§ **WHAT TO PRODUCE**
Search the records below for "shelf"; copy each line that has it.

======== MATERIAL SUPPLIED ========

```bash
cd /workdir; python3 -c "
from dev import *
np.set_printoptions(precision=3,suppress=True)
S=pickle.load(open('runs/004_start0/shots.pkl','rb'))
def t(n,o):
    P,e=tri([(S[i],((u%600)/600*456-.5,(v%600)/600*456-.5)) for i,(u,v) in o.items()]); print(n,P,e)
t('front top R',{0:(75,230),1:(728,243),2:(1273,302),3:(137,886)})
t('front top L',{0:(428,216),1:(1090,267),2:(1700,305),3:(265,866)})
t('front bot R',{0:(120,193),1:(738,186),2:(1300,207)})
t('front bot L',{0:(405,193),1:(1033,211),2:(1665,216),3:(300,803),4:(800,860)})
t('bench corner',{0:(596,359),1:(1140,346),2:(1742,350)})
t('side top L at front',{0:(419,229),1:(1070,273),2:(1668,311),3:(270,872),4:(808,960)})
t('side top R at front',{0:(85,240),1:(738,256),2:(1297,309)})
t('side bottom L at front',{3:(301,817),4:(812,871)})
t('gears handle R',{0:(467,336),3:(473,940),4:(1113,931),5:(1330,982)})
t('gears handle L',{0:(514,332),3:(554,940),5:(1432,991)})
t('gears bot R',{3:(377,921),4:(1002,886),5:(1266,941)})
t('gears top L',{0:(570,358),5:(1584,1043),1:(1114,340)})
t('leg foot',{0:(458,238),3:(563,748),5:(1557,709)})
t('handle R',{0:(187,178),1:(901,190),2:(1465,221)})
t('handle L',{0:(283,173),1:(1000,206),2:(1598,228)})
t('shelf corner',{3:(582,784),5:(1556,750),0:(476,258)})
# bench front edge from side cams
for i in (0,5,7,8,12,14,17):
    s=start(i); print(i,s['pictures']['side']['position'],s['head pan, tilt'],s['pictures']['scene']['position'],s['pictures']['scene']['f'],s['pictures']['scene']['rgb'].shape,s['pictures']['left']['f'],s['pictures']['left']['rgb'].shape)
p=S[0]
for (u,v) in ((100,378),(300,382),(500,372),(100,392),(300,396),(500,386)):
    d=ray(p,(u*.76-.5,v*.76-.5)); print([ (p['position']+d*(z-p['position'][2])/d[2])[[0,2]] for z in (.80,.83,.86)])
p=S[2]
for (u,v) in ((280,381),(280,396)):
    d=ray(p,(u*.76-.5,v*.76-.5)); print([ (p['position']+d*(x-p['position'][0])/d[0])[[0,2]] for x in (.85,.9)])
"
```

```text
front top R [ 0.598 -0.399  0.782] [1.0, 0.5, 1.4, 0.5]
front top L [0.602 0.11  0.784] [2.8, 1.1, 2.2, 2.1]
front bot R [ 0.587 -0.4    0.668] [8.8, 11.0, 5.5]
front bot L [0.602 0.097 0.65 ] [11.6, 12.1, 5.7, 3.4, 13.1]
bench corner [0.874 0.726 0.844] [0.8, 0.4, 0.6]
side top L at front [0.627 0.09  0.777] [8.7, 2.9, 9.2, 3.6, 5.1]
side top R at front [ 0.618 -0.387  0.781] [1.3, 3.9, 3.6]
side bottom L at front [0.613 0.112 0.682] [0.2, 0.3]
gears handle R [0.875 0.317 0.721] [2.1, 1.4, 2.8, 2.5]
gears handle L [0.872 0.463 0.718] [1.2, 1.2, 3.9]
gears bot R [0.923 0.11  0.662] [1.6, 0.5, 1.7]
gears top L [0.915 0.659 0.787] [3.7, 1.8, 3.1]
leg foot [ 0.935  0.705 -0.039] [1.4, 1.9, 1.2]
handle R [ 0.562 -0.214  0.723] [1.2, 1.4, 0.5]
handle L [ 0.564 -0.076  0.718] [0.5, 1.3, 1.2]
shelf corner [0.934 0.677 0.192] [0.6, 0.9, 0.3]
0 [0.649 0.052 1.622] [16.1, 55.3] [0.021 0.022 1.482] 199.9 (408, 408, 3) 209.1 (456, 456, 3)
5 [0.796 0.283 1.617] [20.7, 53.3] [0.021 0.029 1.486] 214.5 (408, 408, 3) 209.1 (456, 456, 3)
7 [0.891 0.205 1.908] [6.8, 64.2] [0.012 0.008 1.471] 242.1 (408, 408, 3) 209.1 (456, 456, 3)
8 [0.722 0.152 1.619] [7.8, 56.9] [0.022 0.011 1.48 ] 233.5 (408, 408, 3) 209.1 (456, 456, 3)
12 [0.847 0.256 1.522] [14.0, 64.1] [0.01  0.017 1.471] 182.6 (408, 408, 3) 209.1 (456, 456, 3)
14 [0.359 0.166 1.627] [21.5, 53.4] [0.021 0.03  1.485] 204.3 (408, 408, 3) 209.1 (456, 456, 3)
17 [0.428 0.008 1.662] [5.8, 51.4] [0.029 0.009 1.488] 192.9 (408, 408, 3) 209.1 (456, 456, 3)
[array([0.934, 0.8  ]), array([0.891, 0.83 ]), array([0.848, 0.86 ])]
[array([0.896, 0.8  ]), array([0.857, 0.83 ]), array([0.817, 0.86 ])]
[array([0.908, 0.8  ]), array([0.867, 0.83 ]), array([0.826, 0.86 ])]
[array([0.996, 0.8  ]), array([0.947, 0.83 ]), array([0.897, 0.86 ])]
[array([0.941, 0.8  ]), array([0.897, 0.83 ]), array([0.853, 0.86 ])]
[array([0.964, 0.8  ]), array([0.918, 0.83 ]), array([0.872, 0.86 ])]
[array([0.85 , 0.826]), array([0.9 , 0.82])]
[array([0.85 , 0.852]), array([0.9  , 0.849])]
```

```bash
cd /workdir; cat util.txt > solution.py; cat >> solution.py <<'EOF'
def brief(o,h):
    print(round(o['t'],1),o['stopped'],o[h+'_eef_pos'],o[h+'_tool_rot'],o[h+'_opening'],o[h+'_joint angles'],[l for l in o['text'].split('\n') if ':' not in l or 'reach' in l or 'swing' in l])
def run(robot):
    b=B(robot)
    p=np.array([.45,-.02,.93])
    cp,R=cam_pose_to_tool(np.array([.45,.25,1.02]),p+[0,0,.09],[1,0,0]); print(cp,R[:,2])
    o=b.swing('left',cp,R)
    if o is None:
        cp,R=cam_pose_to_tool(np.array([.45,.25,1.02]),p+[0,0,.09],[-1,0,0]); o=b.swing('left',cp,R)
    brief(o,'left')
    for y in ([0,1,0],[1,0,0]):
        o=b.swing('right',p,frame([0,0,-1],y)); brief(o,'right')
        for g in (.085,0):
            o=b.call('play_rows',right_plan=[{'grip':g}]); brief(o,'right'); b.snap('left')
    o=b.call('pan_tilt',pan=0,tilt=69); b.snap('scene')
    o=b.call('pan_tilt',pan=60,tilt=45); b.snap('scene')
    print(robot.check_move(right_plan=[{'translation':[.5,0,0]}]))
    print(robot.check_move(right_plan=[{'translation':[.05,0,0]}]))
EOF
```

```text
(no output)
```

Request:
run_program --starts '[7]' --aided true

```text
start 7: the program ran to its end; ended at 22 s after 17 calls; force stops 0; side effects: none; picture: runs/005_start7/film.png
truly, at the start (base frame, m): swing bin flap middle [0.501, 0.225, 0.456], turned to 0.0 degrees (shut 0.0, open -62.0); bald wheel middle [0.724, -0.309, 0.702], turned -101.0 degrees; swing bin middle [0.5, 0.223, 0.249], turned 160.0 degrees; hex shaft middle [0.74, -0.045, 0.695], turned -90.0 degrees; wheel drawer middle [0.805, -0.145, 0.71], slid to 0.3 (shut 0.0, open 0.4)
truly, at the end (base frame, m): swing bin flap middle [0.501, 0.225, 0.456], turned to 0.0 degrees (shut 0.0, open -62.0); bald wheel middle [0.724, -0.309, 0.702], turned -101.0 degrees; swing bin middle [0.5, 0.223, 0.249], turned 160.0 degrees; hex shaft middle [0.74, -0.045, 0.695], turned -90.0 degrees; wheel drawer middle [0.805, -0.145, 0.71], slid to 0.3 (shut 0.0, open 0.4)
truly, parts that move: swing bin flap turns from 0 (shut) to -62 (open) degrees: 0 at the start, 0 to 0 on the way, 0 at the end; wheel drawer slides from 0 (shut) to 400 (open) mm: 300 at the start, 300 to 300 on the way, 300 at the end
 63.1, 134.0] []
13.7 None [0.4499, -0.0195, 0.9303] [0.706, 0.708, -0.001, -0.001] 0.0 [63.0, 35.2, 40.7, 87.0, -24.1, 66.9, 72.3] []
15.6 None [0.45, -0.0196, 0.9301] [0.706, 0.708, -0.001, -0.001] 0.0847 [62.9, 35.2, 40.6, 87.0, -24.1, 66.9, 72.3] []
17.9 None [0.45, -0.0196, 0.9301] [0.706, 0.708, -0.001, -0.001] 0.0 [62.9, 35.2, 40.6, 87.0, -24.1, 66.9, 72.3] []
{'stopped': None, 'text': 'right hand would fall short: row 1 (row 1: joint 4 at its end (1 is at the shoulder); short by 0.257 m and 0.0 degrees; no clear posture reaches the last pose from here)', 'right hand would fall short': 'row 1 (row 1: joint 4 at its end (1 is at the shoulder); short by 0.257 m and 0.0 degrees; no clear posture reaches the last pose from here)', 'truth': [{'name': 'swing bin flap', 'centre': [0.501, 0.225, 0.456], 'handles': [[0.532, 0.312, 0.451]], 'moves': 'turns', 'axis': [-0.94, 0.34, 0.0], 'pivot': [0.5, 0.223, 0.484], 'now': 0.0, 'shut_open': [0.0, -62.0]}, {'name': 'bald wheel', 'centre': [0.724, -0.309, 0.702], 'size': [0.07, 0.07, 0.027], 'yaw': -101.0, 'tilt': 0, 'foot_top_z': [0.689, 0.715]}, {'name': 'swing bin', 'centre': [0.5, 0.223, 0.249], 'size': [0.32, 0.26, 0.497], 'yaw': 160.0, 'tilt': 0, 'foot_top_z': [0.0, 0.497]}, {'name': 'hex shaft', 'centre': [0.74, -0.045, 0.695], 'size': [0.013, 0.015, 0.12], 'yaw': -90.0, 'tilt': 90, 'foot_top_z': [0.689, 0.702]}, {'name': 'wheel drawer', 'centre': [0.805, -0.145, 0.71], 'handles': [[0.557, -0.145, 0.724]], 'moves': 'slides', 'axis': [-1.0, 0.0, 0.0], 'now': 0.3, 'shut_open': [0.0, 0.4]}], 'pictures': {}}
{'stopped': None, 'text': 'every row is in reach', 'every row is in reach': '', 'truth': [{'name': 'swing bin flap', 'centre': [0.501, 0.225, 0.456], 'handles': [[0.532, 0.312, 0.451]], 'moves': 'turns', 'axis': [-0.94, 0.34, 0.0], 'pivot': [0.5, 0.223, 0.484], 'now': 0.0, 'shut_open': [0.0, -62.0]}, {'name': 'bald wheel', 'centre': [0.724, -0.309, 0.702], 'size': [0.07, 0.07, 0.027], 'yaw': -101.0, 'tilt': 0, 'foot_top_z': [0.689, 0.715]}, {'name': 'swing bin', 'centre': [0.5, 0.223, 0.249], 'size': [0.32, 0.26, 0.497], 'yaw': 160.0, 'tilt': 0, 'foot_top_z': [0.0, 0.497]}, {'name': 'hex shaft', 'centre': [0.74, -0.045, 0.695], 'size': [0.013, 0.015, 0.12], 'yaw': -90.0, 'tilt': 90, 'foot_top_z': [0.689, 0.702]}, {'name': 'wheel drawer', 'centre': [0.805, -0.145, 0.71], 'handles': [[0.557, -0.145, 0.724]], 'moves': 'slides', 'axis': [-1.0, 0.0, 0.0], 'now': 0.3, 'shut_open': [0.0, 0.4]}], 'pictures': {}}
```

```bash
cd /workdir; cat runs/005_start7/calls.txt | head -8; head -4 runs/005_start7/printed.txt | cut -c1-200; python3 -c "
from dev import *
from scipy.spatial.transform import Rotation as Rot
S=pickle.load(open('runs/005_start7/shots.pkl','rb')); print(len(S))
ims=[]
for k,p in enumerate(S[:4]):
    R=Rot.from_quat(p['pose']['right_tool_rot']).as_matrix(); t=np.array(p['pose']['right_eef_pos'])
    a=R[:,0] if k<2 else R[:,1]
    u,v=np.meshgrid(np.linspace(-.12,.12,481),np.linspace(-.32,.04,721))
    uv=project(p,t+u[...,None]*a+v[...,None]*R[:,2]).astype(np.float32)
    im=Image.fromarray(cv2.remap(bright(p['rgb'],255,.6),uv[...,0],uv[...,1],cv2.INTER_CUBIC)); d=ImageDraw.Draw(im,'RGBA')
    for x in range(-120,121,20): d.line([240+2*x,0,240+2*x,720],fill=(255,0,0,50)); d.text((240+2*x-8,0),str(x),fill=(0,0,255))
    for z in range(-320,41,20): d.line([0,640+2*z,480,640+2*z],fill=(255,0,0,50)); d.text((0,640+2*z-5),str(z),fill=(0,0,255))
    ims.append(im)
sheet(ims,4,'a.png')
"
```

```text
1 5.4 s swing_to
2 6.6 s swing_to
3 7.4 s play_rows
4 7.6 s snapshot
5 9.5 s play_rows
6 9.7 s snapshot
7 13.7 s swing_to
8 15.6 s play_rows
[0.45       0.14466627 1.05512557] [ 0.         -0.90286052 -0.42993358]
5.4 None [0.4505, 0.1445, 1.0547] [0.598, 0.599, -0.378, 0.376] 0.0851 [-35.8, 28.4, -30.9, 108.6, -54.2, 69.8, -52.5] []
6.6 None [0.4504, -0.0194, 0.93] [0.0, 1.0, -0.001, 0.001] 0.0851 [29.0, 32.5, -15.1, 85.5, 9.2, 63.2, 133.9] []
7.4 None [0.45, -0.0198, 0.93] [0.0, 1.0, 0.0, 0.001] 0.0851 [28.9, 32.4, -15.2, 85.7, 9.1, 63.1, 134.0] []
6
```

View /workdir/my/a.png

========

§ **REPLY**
t('shelf corner',{3:(582,784),5:(1556,750),0:(476,258)})
shelf corner [0.934 0.677 0.192] [0.6, 0.9, 0.3]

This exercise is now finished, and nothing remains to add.